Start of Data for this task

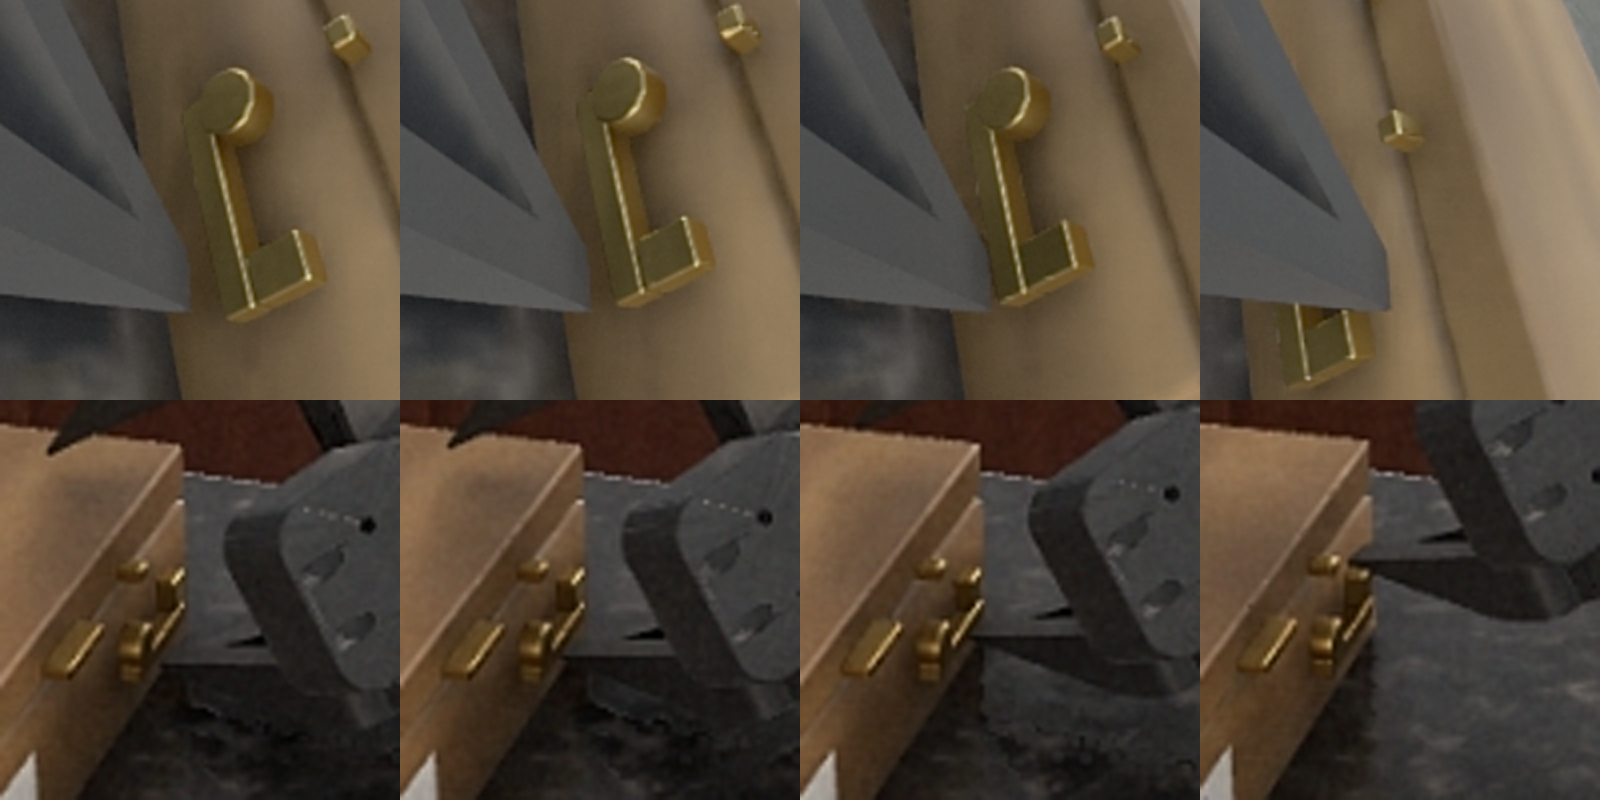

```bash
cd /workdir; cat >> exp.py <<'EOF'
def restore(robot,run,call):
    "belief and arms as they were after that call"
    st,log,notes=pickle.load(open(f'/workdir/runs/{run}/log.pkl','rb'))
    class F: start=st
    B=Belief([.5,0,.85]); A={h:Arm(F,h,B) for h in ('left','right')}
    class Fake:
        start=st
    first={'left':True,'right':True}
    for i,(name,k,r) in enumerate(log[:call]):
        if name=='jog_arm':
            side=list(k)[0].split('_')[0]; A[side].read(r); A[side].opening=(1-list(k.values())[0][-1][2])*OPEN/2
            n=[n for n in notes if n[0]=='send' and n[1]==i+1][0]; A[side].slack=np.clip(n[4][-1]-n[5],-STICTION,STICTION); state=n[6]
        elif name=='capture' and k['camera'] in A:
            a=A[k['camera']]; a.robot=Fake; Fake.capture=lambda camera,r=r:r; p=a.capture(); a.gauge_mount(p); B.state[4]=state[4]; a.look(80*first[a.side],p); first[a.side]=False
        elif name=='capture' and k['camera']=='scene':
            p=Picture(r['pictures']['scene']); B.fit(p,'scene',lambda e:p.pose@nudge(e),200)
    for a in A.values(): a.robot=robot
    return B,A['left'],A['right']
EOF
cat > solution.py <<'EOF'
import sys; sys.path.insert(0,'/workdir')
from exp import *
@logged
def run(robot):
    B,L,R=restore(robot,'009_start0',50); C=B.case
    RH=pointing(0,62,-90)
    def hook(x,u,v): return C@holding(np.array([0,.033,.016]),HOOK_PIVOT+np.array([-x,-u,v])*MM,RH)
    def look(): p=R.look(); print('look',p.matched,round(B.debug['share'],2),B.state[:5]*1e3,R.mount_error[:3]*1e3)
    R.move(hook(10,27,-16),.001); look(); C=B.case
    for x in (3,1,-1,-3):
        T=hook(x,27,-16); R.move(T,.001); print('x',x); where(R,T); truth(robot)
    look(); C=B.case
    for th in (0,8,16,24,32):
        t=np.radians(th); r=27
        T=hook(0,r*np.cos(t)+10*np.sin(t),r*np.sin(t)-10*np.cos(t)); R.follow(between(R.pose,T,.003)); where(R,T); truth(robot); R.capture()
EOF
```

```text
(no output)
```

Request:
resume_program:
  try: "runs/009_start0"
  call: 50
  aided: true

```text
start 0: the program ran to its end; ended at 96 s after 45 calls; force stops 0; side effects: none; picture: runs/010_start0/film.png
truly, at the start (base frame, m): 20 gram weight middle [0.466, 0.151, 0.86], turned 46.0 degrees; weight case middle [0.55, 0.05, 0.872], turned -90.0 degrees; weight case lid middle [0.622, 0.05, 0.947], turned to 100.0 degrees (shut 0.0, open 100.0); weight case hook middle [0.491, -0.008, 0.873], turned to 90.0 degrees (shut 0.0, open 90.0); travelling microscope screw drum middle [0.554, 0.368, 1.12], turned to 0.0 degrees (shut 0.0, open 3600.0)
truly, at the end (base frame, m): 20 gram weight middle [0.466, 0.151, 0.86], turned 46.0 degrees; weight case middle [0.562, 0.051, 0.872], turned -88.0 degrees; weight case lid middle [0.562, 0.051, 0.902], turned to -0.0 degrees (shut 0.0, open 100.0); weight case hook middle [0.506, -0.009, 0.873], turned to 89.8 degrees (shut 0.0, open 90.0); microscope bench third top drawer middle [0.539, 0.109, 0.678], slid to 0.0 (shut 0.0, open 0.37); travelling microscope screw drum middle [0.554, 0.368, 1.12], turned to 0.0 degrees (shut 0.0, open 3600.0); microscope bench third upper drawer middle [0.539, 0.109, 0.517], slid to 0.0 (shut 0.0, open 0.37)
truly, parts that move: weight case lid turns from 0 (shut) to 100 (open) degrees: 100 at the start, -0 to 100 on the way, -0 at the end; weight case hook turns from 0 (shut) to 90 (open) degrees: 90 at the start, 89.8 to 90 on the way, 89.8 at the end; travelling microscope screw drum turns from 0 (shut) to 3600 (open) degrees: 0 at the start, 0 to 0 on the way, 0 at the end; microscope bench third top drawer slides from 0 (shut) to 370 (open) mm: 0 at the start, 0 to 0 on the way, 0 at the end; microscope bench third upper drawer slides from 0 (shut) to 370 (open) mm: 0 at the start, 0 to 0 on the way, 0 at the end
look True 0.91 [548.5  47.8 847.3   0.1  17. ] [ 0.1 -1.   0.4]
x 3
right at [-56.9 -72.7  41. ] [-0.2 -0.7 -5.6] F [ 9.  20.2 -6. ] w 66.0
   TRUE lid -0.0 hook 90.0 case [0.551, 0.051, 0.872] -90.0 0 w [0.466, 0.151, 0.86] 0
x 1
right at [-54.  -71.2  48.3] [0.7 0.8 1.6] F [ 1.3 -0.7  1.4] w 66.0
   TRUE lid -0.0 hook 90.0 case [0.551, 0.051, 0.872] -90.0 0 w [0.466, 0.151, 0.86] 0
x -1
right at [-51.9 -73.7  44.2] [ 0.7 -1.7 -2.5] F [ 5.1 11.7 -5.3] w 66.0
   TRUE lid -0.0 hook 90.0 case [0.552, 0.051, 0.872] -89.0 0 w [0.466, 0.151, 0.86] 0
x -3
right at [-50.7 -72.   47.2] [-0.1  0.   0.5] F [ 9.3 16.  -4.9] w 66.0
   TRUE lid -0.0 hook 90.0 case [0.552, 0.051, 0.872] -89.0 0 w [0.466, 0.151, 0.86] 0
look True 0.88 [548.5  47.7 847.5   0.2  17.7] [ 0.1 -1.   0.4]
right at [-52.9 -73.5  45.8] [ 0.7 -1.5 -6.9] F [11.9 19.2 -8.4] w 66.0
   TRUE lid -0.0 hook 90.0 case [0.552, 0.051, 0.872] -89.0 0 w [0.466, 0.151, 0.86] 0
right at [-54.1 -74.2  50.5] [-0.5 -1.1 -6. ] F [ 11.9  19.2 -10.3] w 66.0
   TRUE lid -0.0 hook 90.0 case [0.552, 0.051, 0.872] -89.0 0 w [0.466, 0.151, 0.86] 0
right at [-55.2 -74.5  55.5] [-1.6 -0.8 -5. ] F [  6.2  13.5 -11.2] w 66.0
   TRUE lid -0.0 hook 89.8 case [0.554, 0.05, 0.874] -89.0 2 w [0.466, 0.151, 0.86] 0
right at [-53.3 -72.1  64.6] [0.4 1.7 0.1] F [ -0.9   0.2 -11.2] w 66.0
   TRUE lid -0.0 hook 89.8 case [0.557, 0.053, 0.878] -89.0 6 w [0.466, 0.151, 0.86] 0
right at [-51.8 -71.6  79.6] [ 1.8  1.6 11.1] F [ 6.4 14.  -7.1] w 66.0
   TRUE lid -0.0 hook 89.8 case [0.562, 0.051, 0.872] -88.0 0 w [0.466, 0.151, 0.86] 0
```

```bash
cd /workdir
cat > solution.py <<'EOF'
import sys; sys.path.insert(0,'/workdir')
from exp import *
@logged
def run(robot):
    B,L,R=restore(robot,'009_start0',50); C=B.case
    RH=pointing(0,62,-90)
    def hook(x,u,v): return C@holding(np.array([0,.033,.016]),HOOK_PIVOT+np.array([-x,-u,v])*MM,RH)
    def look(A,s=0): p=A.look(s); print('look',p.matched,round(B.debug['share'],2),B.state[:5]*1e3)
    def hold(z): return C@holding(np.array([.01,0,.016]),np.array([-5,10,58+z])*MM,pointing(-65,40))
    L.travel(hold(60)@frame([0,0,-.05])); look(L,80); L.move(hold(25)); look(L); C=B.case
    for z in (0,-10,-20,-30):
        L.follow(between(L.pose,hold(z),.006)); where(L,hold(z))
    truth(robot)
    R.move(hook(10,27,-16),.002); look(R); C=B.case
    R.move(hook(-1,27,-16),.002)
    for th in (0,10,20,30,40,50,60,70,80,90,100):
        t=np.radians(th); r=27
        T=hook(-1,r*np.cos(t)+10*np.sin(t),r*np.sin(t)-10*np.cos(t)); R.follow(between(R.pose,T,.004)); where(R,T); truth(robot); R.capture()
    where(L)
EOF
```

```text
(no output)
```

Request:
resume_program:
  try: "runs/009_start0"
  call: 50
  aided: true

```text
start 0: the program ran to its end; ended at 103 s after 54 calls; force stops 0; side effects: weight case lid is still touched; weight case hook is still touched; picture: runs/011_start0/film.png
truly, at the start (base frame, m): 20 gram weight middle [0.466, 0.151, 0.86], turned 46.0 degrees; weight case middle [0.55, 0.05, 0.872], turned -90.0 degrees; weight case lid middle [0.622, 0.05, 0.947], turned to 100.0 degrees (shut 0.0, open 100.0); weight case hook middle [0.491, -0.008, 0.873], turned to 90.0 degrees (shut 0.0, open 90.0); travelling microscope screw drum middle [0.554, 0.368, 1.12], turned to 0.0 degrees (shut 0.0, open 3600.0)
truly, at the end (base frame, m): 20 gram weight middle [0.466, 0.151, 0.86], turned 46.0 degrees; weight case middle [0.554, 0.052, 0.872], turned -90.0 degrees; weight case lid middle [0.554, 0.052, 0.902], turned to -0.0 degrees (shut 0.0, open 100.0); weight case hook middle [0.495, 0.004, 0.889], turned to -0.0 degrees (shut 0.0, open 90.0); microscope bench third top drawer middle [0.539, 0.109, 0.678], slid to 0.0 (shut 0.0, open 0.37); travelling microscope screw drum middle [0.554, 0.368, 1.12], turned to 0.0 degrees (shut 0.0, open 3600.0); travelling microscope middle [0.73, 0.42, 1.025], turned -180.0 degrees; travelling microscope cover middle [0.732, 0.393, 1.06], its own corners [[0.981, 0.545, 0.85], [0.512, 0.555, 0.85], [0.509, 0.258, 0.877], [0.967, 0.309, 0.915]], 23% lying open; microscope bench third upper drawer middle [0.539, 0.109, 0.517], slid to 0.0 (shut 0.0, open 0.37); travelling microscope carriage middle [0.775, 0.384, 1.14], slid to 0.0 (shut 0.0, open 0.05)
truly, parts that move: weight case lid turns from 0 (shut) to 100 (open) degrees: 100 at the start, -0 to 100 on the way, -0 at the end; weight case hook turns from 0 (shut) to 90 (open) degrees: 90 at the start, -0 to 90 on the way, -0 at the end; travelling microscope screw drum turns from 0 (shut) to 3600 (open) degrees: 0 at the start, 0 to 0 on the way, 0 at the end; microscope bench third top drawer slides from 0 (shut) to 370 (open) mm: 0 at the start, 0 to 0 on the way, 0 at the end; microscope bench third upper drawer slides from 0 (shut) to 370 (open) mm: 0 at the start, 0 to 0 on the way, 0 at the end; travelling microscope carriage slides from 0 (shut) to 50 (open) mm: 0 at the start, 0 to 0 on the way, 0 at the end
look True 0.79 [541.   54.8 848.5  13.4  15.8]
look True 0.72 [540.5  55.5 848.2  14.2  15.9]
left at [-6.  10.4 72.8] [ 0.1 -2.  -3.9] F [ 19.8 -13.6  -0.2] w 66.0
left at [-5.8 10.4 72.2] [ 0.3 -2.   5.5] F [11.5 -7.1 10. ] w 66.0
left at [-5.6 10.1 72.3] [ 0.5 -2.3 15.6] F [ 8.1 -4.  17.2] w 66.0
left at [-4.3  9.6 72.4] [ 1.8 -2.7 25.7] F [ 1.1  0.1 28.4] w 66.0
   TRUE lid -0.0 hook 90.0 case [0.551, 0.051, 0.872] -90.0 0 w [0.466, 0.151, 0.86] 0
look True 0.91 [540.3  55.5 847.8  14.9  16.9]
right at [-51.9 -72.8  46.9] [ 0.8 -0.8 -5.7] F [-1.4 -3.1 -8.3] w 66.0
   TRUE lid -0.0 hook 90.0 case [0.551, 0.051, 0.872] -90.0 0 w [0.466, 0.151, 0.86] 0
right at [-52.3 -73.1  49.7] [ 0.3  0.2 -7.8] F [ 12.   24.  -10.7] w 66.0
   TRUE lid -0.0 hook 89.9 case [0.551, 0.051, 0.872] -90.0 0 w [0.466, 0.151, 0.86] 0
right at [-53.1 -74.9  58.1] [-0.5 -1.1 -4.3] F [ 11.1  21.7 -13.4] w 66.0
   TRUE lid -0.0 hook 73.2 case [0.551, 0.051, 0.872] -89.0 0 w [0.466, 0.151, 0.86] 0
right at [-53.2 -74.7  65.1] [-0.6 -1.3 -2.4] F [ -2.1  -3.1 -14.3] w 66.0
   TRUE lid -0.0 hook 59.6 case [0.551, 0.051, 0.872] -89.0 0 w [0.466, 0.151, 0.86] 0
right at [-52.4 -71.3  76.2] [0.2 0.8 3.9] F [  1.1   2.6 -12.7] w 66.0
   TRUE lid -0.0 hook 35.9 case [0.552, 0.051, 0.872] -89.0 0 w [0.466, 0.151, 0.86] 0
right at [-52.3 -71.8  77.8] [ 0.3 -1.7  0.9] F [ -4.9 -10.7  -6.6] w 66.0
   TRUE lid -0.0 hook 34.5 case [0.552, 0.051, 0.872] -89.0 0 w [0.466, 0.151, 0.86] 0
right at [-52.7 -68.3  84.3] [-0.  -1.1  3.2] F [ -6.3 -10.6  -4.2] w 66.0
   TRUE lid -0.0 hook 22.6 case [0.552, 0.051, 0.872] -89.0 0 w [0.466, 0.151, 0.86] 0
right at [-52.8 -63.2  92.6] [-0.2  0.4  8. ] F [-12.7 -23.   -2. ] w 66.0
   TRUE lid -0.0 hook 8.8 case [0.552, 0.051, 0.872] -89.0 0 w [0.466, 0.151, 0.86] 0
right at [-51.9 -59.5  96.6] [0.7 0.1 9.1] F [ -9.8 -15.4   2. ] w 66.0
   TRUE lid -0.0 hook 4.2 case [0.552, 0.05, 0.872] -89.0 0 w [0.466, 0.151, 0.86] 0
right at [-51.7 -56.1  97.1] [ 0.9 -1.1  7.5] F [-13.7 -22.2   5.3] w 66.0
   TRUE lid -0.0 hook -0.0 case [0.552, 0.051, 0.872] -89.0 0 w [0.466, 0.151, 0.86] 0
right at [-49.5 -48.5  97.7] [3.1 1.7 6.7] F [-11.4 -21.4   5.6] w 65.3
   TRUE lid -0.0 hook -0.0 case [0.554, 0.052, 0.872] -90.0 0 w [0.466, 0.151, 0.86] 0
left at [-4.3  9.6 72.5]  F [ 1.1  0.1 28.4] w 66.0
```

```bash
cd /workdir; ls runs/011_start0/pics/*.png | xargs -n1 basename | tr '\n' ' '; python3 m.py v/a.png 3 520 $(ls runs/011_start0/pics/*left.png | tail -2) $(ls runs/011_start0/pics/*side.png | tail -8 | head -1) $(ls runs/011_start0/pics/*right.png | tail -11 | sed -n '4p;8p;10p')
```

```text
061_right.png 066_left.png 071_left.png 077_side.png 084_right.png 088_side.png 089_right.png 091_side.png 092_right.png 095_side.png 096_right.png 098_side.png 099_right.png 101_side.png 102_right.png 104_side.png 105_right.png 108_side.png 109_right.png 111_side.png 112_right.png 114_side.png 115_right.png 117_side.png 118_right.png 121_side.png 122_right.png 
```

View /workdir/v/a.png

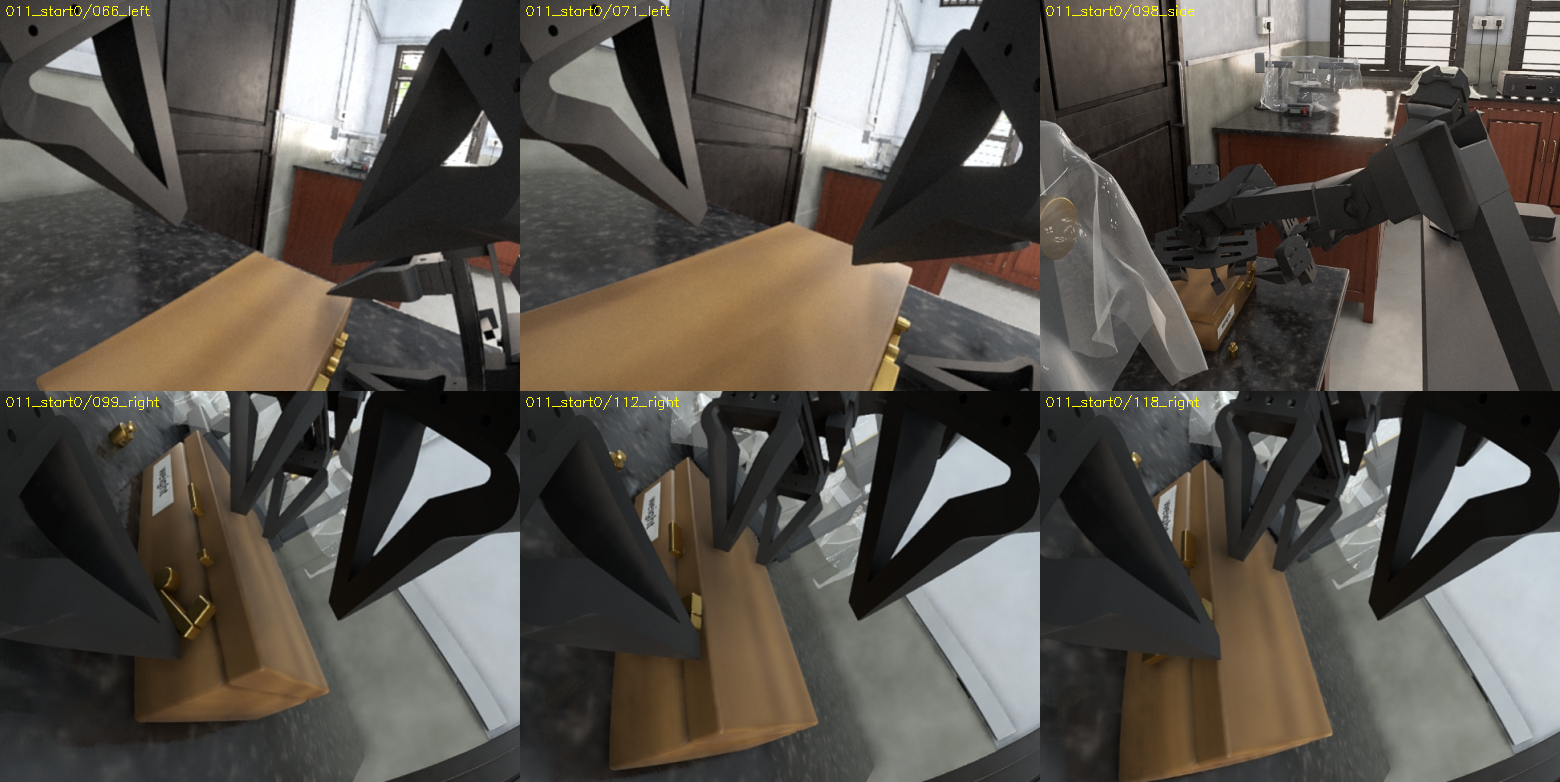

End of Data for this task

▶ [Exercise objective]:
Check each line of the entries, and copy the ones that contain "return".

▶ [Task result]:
    return B,A['left'],A['right']
    def hook(x,u,v): return C@holding(np.array([0,.033,.016]),HOOK_PIVOT+np.array([-x,-u,v])*MM,RH)
    def hook(x,u,v): return C@holding(np.array([0,.033,.016]),HOOK_PIVOT+np.array([-x,-u,v])*MM,RH)
    def hold(z): return C@holding(np.array([.01,0,.016]),np.array([-5,10,58+z])*MM,pointing(-65,40))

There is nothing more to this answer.